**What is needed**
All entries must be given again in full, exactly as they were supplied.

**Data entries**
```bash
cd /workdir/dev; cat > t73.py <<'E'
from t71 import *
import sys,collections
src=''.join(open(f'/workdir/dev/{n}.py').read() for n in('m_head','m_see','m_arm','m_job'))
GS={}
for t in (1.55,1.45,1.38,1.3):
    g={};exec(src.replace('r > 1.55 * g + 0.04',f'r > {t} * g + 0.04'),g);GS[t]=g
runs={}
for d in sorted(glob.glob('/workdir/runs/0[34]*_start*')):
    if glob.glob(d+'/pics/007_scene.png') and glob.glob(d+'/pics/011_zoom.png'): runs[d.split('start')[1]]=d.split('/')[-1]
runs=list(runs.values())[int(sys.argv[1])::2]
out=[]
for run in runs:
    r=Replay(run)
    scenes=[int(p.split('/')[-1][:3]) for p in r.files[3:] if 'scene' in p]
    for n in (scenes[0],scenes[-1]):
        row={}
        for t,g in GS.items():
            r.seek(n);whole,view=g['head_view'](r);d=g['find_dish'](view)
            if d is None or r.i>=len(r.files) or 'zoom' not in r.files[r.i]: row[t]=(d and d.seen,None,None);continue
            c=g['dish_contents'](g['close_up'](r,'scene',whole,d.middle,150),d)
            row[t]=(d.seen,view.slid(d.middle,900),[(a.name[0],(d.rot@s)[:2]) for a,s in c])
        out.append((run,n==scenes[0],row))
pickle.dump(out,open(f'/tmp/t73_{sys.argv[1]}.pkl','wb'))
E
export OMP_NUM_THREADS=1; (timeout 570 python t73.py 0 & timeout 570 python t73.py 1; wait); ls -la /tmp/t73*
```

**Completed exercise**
```bash
cd /workdir/dev; cat > t73.py <<'E'
from t71 import *
import sys,collections
src=''.join(open(f'/workdir/dev/{n}.py').read() for n in('m_head','m_see','m_arm','m_job'))
GS={}
for t in (1.55,1.45,1.38,1.3):
    g={};exec(src.replace('r > 1.55 * g + 0.04',f'r > {t} * g + 0.04'),g);GS[t]=g
runs={}
for d in sorted(glob.glob('/workdir/runs/0[34]*_start*')):
    if glob.glob(d+'/pics/007_scene.png') and glob.glob(d+'/pics/011_zoom.png'): runs[d.split('start')[1]]=d.split('/')[-1]
runs=list(runs.values())[int(sys.argv[1])::2]
out=[]
for run in runs:
    r=Replay(run)
    scenes=[int(p.split('/')[-1][:3]) for p in r.files[3:] if 'scene' in p]
    for n in (scenes[0],scenes[-1]):
        row={}
        for t,g in GS.items():
            r.seek(n);whole,view=g['head_view'](r);d=g['find_dish'](view)
            if d is None or r.i>=len(r.files) or 'zoom' not in r.files[r.i]: row[t]=(d and d.seen,None,None);continue
            c=g['dish_contents'](g['close_up'](r,'scene',whole,d.middle,150),d)
            row[t]=(d.seen,view.slid(d.middle,900),[(a.name[0],(d.rot@s)[:2]) for a,s in c])
        out.append((run,n==scenes[0],row))
pickle.dump(out,open(f'/tmp/t73_{sys.argv[1]}.pkl','wb'))
E
export OMP_NUM_THREADS=1; (timeout 570 python t73.py 0 & timeout 570 python t73.py 1; wait); ls -la /tmp/t73*
```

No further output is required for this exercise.